Isaac Lee Hayes, Jr. (August 20, 1942 – August 10, 2008)


 

 Isaac Lee Hayes, Jr. (August 20, 1942 – August 10, 2008)[1] was an American singer-songwriter, actor and musician. Hayes was one of the main creative forces behind southern soul music label Stax Records, where he served as both an in-house songwriter and producer with partner David Porter during the mid-1960s. Alongside, Bill Withers, the Sherman Brothers, Steve Cropper and John Fogerty, Hayes & Porter were named to the Songwriters Hall of Fame in 2005 in recognition of their string of successful hit songs for Sam & Dave, Carla Thomas and others In the late 1960s.
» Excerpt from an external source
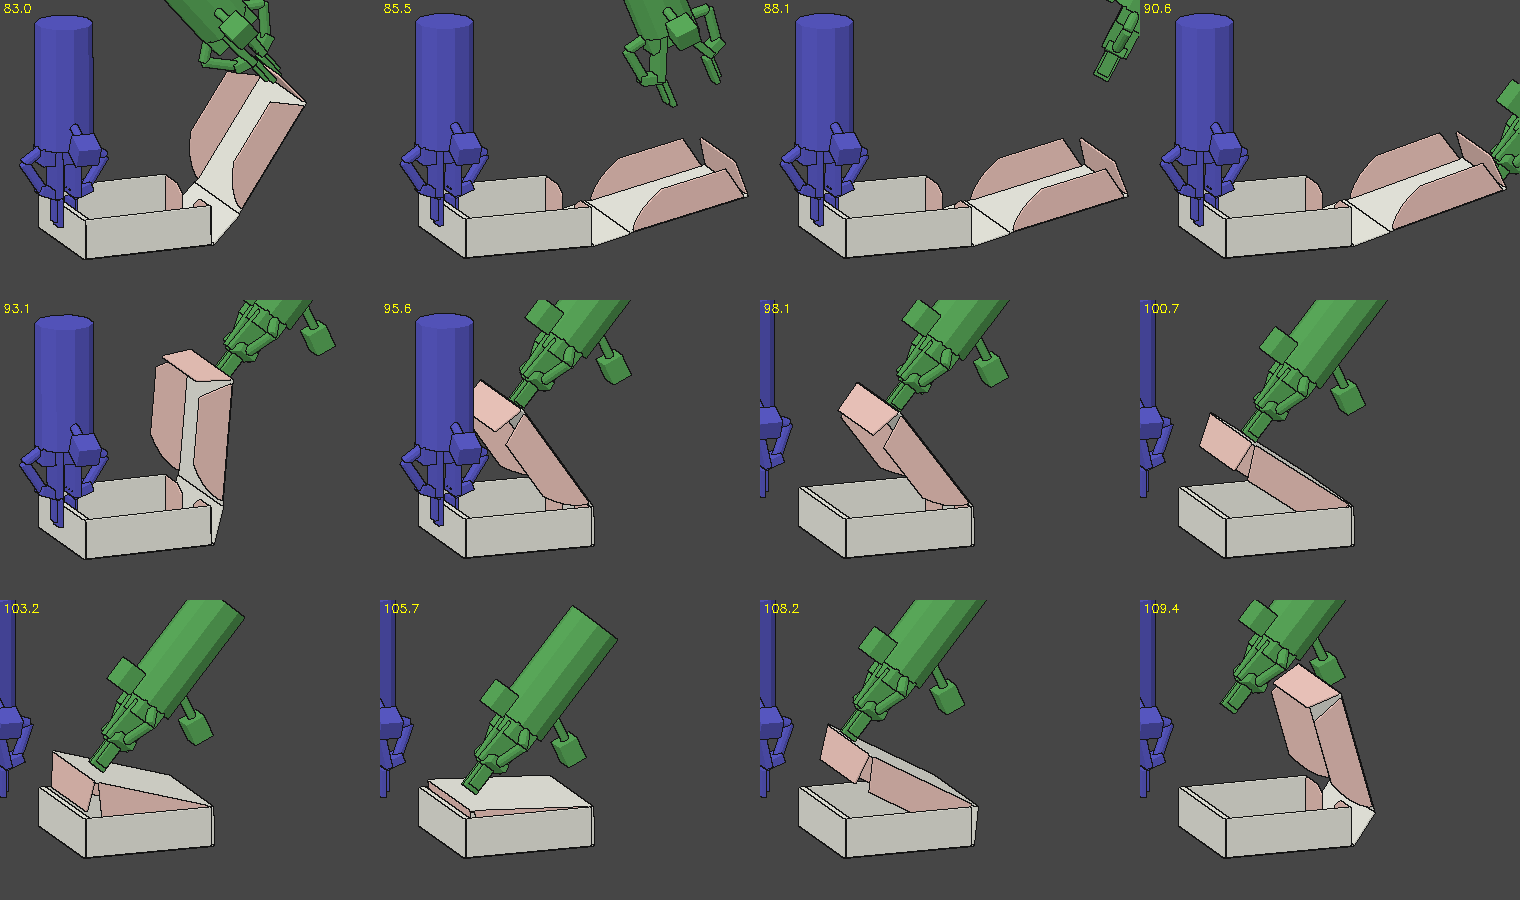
Their hit song "Soul Man" by Sam & Dave has been recognized as one of the best or most influential songs of the past 50 years by the Grammy Hall of Fame, The Rock and Roll Hall of Fame, Rolling Stone magazine, and the RIAA Songs of the Century.

In the late 1960s, Hayes became a recording artist, and recorded successful soul albums such as Hot Buttered Soul (1969) and Black Moses (1971) as the Stax label's premier artist. In addition to his work in popular music, Hayes was a film score composer for motion pictures. His best known work, for the 1971 blaxploitation film Shaft, earned Hayes an Academy Award for Best Original Song (the first Academy Award received by an African-American in a non-acting category) and two Grammy Awards. He received a third Grammy for the album Black Moses.

In 1992, in recognition of his humanitarian work, he was crowned an honorary king of Ghana's Ada district. Hayes also acted in motion pictures and television; from 1997 to 2005, he provided the voice for the character "Chef" on the Comedy Central animated TV series South Park, and Gandolf "Gandy" Fitch on The Rockford Files (which ran on NBC from 1974-1980).